PDHOSTオペランドには接続するHiRDBのホスト名を指定するため,系が切り替わった場合にPDHOSTオペランドの指定を実行系のホスト名に変更する必要があります。したがって,系が切り替わった場合,HiRDB管理者はクライアントユーザにHiRDBのホスト名が替わったことを知らせてください。クライアントユーザはPDHOSTオペランドの指定を変更してください。その後,UAPを再実行してください。この操作をしないとUAPを実行できません。PDHOSTオペランドについては,マニュアル「HiRDB UAP開発ガイド」を参照してください。

(b) HiRDB/パラレルサーバの場合

次に示すオペランドに現用系のホスト名だけを指定した場合にここで説明する運用が必要です。次に示すオペランドに現用系及び予備系の二つのホスト名を指定した場合は必要ありません。

  • PDHOST

  • PDFESHOST(マルチフロントエンドサーバを使用する場合)

これらのオペランドには接続するHiRDBのホスト名(PDHOSTにはシステムマネジャのホスト名をPDFESHOSTにはフロントエンドサーバのホスト名を指定します)を指定するため,系が切り替わった場合にオペランドの指定を実行系のホスト名に変更する必要があります。したがって,系が切り替わった場合,HiRDB管理者はクライアントユーザにHiRDBのホスト名が替わったことを知らせてください。クライアントユーザはこれらのオペランドの指定を変更してください。その後,UAPを再実行してください。この操作をしないとUAPを実行できません。PDHOST及びPDFESHOSTオペランドについては,マニュアル「HiRDB UAP開発ガイド」を参照してください。

備考
  • システムマネジャのユニットに系切り替えが発生したときだけ,PDHOSTオペランドの指定を変更する必要があります。

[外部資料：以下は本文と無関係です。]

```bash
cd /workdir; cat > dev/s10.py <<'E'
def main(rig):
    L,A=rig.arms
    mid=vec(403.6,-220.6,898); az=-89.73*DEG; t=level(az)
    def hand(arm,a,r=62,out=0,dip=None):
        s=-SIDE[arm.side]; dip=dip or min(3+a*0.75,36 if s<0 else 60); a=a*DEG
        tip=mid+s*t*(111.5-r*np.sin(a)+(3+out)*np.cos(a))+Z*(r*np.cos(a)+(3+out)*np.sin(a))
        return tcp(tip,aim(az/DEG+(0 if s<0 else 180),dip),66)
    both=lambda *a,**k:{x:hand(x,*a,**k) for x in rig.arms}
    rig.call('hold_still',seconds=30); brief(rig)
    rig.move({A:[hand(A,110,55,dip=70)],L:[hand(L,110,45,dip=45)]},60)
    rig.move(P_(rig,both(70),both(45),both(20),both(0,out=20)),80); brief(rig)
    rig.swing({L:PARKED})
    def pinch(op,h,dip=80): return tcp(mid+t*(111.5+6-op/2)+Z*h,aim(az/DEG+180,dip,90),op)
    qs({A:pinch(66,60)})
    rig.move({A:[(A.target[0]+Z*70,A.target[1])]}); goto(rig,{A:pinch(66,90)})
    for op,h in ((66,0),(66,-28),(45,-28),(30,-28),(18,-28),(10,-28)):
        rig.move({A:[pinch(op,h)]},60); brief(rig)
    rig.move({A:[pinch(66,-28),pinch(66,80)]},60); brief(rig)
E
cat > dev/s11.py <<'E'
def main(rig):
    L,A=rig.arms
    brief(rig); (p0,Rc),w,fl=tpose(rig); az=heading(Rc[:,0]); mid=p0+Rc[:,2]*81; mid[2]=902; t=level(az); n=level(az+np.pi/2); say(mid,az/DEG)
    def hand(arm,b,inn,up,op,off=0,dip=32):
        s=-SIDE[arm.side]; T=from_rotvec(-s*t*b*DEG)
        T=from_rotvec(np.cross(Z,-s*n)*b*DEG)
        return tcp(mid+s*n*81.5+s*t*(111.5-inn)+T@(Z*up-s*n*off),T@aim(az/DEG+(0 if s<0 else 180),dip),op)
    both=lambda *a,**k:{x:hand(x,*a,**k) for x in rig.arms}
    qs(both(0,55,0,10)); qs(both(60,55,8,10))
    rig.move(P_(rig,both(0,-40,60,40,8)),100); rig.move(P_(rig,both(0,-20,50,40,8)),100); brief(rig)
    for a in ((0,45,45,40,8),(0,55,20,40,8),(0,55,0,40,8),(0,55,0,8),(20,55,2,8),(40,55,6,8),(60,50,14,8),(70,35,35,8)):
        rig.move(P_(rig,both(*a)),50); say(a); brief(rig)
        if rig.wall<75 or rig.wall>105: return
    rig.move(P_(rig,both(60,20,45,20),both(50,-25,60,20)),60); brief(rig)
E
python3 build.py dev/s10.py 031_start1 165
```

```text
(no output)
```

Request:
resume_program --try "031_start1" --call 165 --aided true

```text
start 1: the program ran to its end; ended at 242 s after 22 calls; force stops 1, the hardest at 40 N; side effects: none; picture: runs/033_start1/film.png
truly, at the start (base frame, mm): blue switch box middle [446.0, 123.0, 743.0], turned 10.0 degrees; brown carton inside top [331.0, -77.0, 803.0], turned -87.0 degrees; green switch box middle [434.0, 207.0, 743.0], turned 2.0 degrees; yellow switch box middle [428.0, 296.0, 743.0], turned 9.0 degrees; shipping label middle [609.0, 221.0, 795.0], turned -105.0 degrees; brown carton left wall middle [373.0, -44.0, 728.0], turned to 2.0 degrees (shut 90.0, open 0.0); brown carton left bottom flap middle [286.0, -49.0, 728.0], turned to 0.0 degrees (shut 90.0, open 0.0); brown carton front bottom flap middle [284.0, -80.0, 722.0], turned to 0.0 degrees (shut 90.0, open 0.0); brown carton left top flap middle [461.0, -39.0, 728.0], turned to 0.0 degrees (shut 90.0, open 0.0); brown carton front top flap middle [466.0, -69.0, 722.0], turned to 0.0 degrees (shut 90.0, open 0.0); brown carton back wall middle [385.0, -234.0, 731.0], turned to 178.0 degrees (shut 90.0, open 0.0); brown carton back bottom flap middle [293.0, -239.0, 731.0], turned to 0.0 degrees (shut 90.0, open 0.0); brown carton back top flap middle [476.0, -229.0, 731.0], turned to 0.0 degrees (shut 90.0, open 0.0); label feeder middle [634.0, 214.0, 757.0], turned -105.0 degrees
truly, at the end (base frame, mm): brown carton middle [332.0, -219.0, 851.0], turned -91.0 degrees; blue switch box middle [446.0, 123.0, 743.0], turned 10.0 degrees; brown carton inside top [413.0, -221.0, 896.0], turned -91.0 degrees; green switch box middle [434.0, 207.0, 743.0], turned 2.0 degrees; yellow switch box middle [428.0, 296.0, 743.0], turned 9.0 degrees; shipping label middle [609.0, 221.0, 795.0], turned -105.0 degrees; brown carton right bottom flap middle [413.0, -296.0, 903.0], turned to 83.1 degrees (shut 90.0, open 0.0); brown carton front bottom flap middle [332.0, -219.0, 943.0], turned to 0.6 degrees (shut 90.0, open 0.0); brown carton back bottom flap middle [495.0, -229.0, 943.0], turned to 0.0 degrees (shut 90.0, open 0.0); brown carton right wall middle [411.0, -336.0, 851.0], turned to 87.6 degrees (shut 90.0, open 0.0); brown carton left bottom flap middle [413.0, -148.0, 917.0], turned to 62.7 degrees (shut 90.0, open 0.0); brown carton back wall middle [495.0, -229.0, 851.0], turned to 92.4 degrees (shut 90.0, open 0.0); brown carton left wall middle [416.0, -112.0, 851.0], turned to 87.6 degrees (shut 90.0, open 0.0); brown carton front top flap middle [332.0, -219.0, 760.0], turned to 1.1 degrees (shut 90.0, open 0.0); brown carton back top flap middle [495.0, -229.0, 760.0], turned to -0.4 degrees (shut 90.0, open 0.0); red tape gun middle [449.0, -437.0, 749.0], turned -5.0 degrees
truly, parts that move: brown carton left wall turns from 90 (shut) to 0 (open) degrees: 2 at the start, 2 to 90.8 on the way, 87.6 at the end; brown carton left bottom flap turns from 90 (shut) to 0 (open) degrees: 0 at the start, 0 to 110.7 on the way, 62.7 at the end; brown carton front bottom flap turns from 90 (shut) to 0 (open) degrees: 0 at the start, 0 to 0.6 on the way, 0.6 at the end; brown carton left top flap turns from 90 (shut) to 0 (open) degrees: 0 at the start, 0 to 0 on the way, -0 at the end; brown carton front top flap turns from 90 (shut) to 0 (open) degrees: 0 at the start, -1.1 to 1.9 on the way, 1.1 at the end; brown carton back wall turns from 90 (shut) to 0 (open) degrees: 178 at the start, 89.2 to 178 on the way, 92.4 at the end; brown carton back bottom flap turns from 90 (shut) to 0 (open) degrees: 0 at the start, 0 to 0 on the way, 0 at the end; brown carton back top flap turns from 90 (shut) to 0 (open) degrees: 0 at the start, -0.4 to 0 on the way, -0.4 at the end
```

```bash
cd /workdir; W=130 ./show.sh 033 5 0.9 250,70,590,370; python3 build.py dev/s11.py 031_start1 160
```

  • フロントエンドサーバのユニットに系切り替えが発生したときだけ,PDFESHOSTオペランドの指定を変更する必要があります。

  • システムマネジャ又はフロントエンドサーバを定義していないユニットの系切り替えが発生しても,PDHOST及びPDFESHOSTオペランドの指定を変更する必要はありません。